In conclusion, we have realised that the strong polarisation dependence of Raman scattering by E or Eg symmetry modes in cubic materials could be used to determine crystallographic orientation of an arbitrarily oriented crystal facet. We have derived and tested approximate analytic expressions that allow of determining both the crystallographic orientation of the surface normal as well as the crystallographic orientation of a selected direction in the crystal surface. The method can be applied to any cubic material with E or Eg symmetry Raman modes. Comparison of Raman scattering and EBSD techniques applied to the same grains on a selected surface of GVS ceramics indicates that the method is functional and reasonably precise. The method can be very useful when a polycrystalline sample is used to determine anisotropic properties. In particular, we believe that this fully optical method can have advantage as a relatively cheap alternative to EBSD or in a limited experimental environment, for example when in-situ EBSD is not available but optical microscopy can be arranged.
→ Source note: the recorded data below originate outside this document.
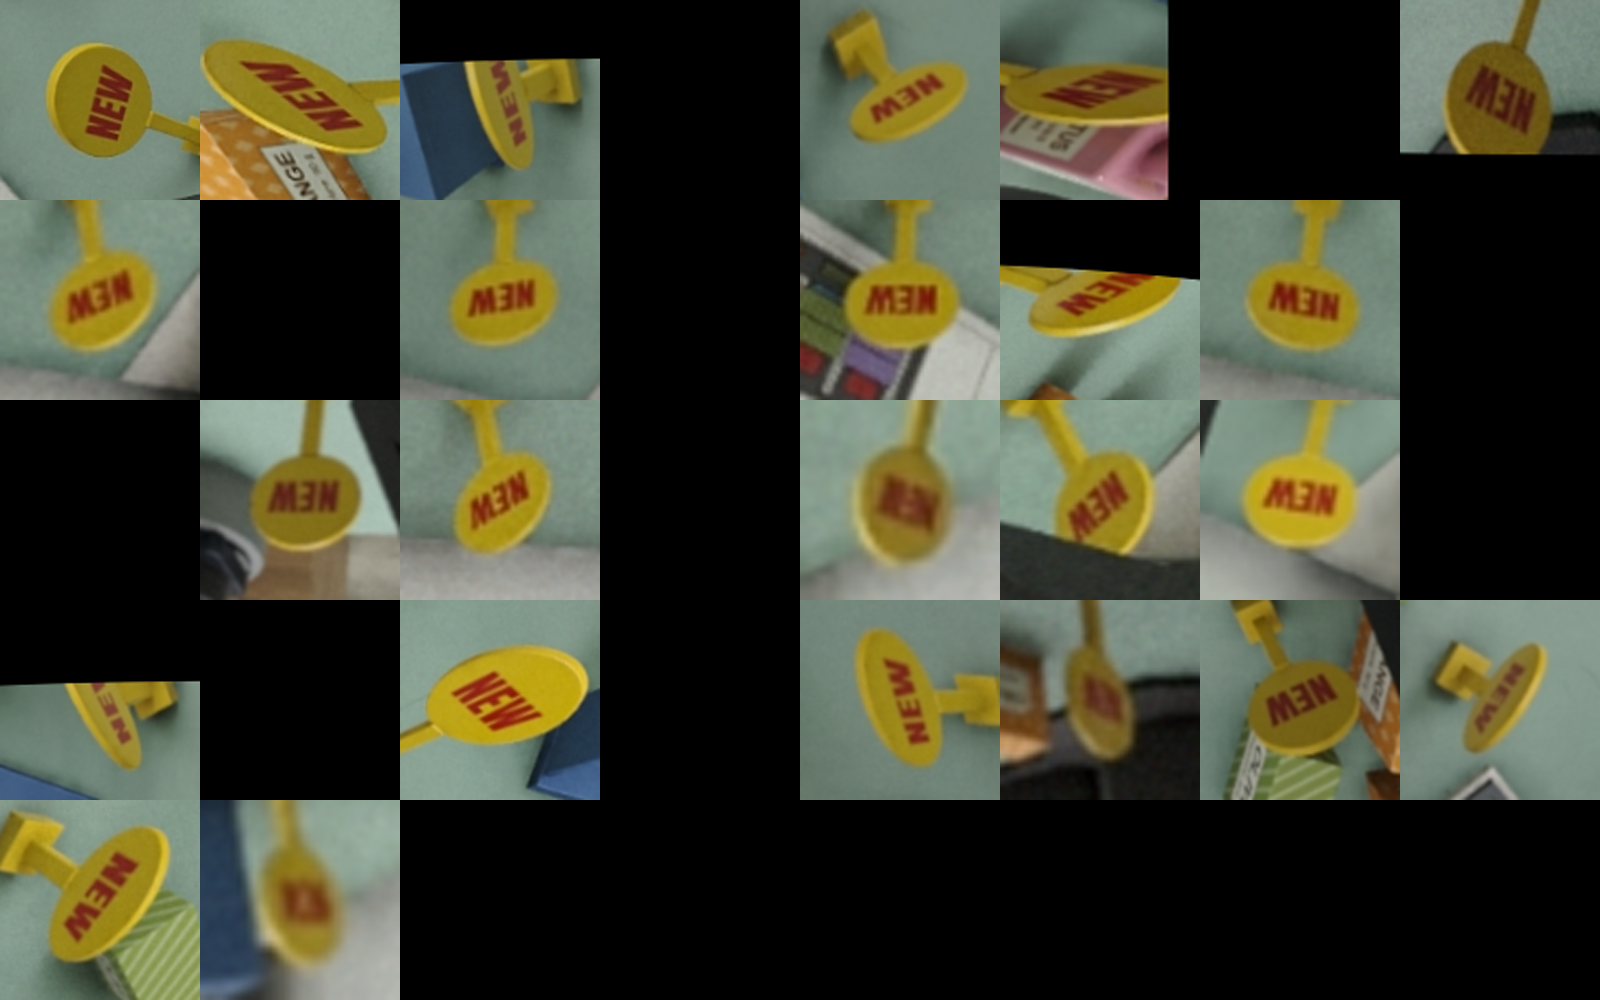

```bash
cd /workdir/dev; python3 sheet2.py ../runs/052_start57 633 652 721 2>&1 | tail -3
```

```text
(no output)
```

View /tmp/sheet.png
GaV4S8 was synthesised by direct single-step synthesis from elements. Sulphur and vanadium powders were mixed with lumps of gallium. The mixture was heated slightly by infrared lamp to melt gallium and thereafter ground and mixed in an agate mortar. The reaction mixture was put into the silica glass ampoule previously filled with argon. The ampoule was evacuated by a rotary pump, filled with argon, again evacuated, filled with argon, finally evacuated to residual argon pressure of about 2 mbar and sealed. The ampoule with reaction mixture was slowly heated at a rate of 40 K/h to 1270 K in a chamber furnace, annealed for 7 days and cooled at 10 K/min. The slow heating is necessary to allow the reaction of sulphur, since at quick heating the high pressure of sulphur can burst the ampoule. Unlike the experience of other authors this single-step synthesis resulted in pure single-phase GaV4S8 powders as was proved by X-ray diffraction. The powder was axially pressed at a pressure of 380 MPa. The sintering was done again in a sealed silica glass ampoule by the same annealing procedure as for the synthesis of powders. The resulting ceramic GaV4S8 pellet has 99% purity according to X-ray diffraction. Samples were cut from the sintered pellet with a diamond cut-off wheel and then mechanically polished using diamond suspensions with particle sizes of 9 and 3 μm. Final mechanical-chemical polishing was performed using a solution of colloidal silica (Struers OP-S).

The electron microscopy imaging and EBSD measurements were performed at 15 kV using an FEI Quanta 3D FEG scanning electron microscope equipped with TSL/EDAX Hikari camera. The EBSD analysis was done using the GaV4S8 room temperature crystal structure data17.

Raman scattering measurements were carried out using a Renishaw Raman microscope with 514 nm Argon laser in back-scattering geometry and a very similar set-up as the one used in our previous systematic polarised Raman scattering investigations18,19.